You think they're so dumb, you think they're so funny
Elvis Costello - 'Night Rally' (This Year's Model 1978)
It's 7th November 2016.
Elvis Costello is performing his final gig of the year at New York's Beacon Theatre. As part of his Imperial Bedroom & Other Chambers Tour, he'd opened his set with 'The Town Where Time Stood Still' (an outtake from sessions for Punch the Clock) on nine of the previous 11 occasions. The setlist also had as many as 19 songs that featured at every one of the dozen shows. So, any deviation would have been slightly out of the ordinary.
So when Costello began that show with the final track from This Year's Model, 'Night Rally.', a song that doesn't even feature in the original US version, which is bookended by 'Radio Radio' it was unexpected. If that wasn't already strange enough, the song hadn't been played live for almost forty years.
Back in the late 1970s, a frequent topic of Costello's songs was the threat of right-wing nationalism that was bubbling to the surface in the UK. His debut single, 'Less Than Zero', is about Oswald Mosley - the British Union of Fascists leader in the early 1930s. His 1979 album Armed Forces features a song concerning the National Front, 'Green Shirt' and 'Two Little Hitlers.'
'Night Rally' is a typical Elvis Costello song with the type of melody and word play you'd expect from him even so early into his career. It is clearly a warning that is the reverse of the old Gandhi quote;
First, they ignore you, then they laugh at you, then they fight you, then you win.

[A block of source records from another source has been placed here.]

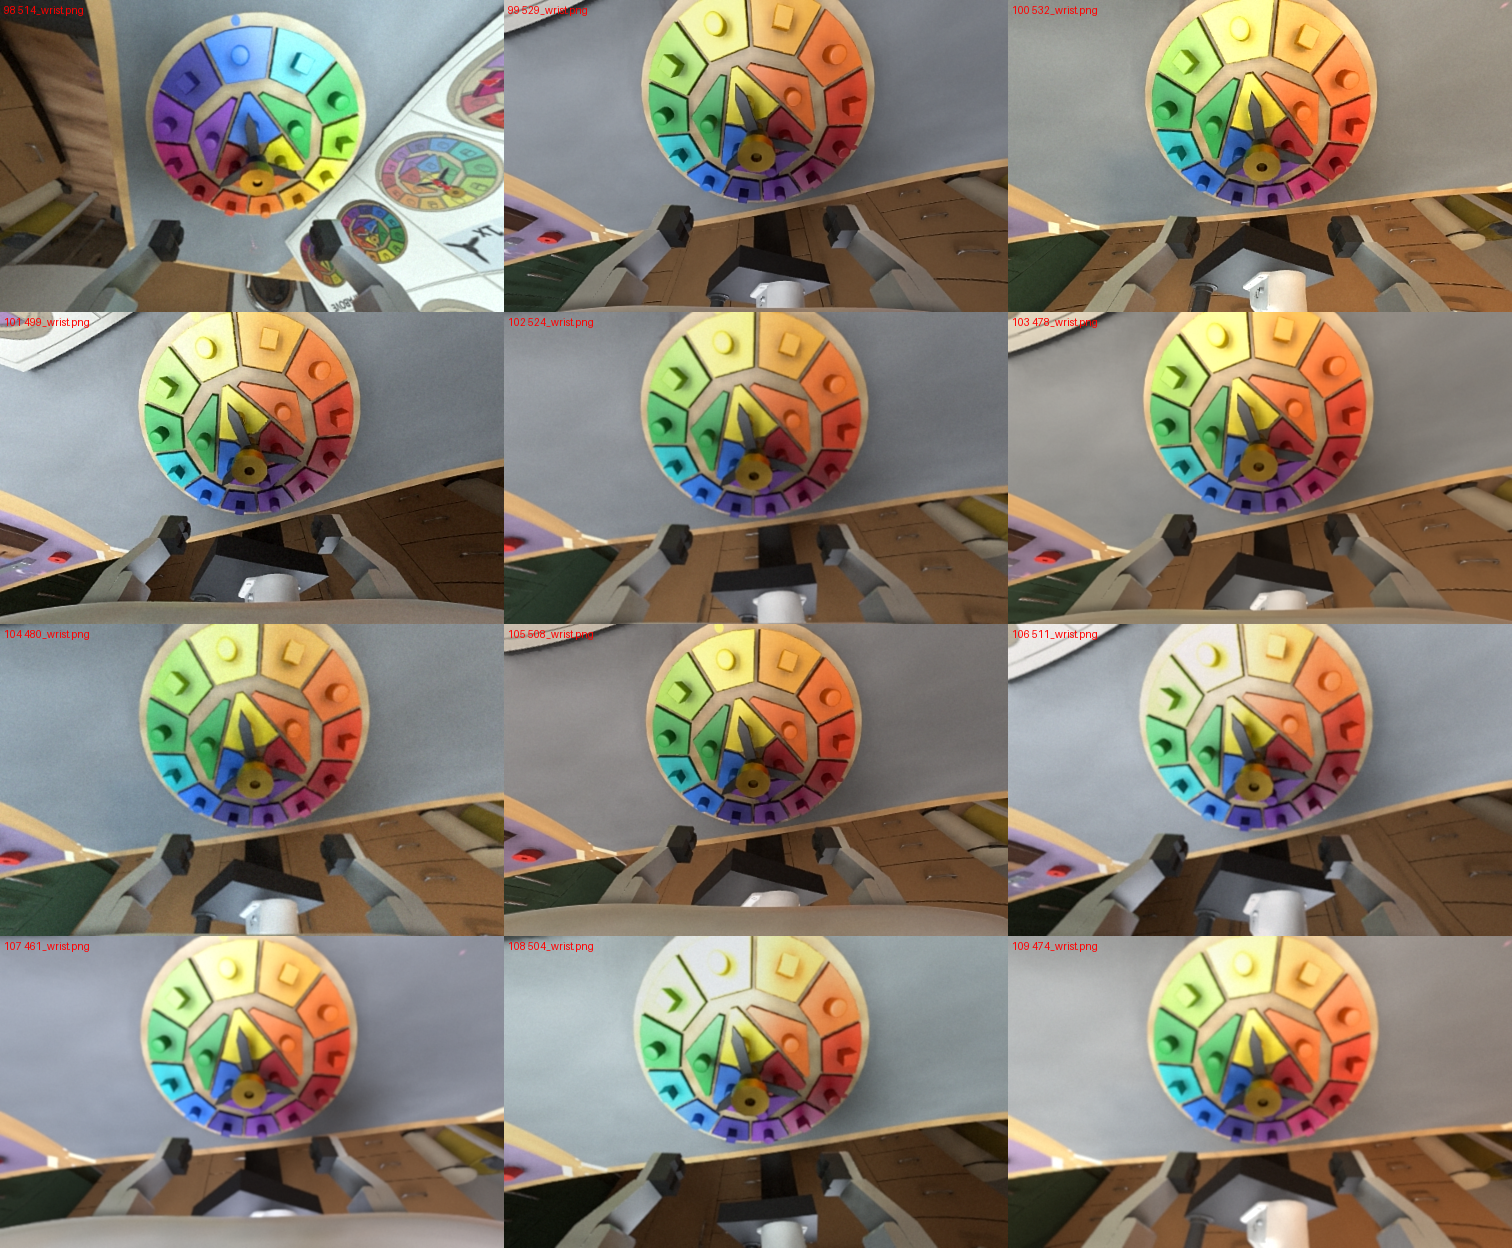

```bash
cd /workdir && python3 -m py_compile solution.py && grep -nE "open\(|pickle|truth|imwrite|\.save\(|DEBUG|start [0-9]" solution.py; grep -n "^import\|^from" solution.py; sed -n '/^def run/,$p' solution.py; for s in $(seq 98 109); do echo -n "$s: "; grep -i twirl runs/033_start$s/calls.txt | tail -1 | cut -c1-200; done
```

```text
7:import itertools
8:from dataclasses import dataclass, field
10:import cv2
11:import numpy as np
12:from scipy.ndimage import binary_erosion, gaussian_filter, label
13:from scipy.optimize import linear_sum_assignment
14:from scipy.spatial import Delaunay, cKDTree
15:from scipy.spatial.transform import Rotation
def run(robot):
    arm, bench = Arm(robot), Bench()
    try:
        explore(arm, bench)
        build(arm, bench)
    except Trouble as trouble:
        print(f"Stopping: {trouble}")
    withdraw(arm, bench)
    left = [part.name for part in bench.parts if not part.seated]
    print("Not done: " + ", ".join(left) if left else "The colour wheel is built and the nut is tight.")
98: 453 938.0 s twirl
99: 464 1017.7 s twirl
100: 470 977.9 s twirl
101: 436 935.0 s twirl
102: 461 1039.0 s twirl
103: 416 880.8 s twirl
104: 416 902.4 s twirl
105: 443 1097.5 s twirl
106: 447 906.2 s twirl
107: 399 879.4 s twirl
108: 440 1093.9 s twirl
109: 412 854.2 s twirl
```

If you reverse that and imagine a politician you ignore, laugh at and then eventually they win. That is who Costello is warning us about. Indeed, he predicts that at some point, we will, willingly or otherwise, be falling in line and running forth to the titular night rally. It doesn't take me to tell you that this is about the rise of the Nazi Party in inter-war Germany and how there were prominent people in Britain at the time who thought in similar ways. If we weren't picking up on that, we have some symbolism of armbands and "showers" closely associated with that period of history.
Other songs on the album are less severe, more tongue in cheek and not in any shape or form actual warnings about the rise of fascism in your own backyard. There's no real take-home from 'Pump It Up' that could be considered relevant and prescient for the most recent years in The Bad Place. It's also not cut from the same angular and bright pop-punk template as the songs which are so angular they consist of triangles.
In his autobiography, Costello talks about listening to David Bowie and Iggy Pop's then recent music, products of 1977's Berlin. Those songs are brittle and austere with sombre moods, ominous synthesisers, and distant snare drums, and it is on this song, Costello, and the rest of the Attractions nail what he called an “alarm bell” of a song.
When Costello played to a massive crowd in South London in 1978 for the Anti-Nazi League carnival, it made perfect sense to open the show. What was going on the week of 7th November 2016 to compel Costello to dig out this alarm bell for a rare live outing?
The following day, Donald Trump won the 2016 US Presidential Election.
Now, in 2021, the song is part of a Spanish language look back at the parent album and tackled by Uruguayan signer Jorge Drexler.